Федякин документы убитого бойца взял, в одном полку служили. Почти прорвался к своим в числе немногих, но ранило. Так бы истёк кровью. Да в немецкий полк приехал представитель абвера, набирать русских военнопленных для диверсионной школы. Так и попал сначала в госпиталь, оттуда в спецшколу. Учился прилежно. Даже мыслишку вынашивал – как забросят, так сразу пойти в НКВД и сдаться. Да смалодушничал, мол, ранен был, не соображал, что делал, когда согласие на сотрудничество дал. Не знал тогда о коварстве и жестокости немцев. Была в абвере задумка – ставить на фронтовиков-инвалидов. Например – было ранение в ногу, вполне пролечить можно было. Но хирург ногу ампутировал. Расчёт иезуитский – жалостлив советский народ к инвалидам. Копеечку подаст, документы лишний раз милиционер проверять не будет, коли на груди одинокая медаль висит.
А как забросили с заданием, струхнул в органы идти. Задание не выполнил, магнитные мины в лесу закопал. Эти мины предназначались для диверсии на железной дороге. Потом немцы Крым оккупировали. Боялся лишний раз на улицу выйти. И всё равно попался. Вышел на улицу и попал на облаву. Гестапо к парню призывного возраста интерес проявило – не советский ли разведчик? Пришлось сказать, что был заброшен абвером, выполнил задание, но линию фронта перейти не смог. Назвал номер школы и фамилию командира, свой псевдоним. Уже через два дня приехал абверовец, из подвала гестапо вывел. И дал новое задание и документы.
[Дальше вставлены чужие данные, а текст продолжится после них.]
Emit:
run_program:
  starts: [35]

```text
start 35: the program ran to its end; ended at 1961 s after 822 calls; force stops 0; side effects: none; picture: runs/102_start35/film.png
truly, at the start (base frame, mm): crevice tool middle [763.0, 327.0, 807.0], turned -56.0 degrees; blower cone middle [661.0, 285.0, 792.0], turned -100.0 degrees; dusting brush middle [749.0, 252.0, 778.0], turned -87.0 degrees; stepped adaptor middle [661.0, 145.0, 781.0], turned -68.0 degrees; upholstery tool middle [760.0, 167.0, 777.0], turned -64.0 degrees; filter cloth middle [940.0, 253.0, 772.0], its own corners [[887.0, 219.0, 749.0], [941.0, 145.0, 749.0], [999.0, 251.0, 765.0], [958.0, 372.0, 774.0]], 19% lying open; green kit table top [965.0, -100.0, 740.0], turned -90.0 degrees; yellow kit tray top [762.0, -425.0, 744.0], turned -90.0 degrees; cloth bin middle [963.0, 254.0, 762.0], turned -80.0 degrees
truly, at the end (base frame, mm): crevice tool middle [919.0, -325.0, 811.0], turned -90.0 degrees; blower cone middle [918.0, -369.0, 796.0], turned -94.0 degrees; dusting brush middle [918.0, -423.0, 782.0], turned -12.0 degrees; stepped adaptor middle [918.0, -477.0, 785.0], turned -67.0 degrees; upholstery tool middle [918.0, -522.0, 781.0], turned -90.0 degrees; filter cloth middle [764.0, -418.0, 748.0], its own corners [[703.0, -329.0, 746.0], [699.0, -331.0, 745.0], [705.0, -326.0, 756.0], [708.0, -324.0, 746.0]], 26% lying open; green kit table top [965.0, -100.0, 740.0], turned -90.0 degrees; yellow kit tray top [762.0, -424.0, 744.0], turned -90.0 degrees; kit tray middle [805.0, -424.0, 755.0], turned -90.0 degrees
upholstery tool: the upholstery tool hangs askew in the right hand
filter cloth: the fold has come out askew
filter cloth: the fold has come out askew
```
Теперь он должен был осесть на Кубани, рядом с аэродромом и в одну из ночей заложить мины к топливным цистернам.
Кубань в сорок третьем году почти вся под немецким сапогом была, только юго-восточные районы и часть побережья оккупировать не удалось.
– Мины заложил?
– Не удалось, охрана бдительная.
– Куда мины дел?
– В реку, как увидел, что немцы драпают.
– Не больно-то много показаний. Трибунал не примет их за чистосердечное признание.
Видно было, что колебался Федякин. Знает что-то, но скрывает.
– Говори уже всё.
И Федякина как прорвало, лёгкий толчок требовался. Несколько дней назад он встретил в Симферополе однокурсника по разведшколе. Тот сначала сделал вид, что не узнал, а сам следовал за Федякиным. В глухом переулке нагнал.
– Какими судьбами?
– Как и ты.
– Ты на рации хорошо работаешь?
– Девяносто знаков, я же не радист, а диверсант.
– Знаю. Радист в облаву попал. Сейчас в НКВД сидит. Не знаю, расколется или нет. А информация важная.
– А сам?
– Я только включить – выключить могу да антенну повесить.
– Группы-то разные, зачем мне твои проблемы?
Всё же выходить в эфир пришлось. В центре сразу признали его «почерк», он у каждого индивидуален. В конце точку не поставил, как положено при передаче под контролем. Радиограмма шифрованная, о чём сообщал – не знал. Шифрокнига только у фигуранта. Кстати, его полное имя-отчество – Лазуткин Илья Михайлович. Под каким именем скрывается – не знает, как и адрес. Он свёл его с ещё одним предателем, который удачно устроился в военный комиссариат. На первых порах в военкоматах был только один военнослужащий – сам военком, как правило, из числа годных к нестроевой службе, остальные – вольнонаёмные. Как раз он и был начальником команды на вокзале, к кому обратился Андрей. Стало быть – тот же Лазуткин уже в курсе, что Федякин арестован. Времени у него было более двух суток, при желании можно уехать хоть в Архангельск, хоть в Свердловск. Но всё же Андрей прервал допрос, с двумя бойцами конвойного взвода отправился в военкомат. Для начала спросил военкома – все ли сотрудники на местах?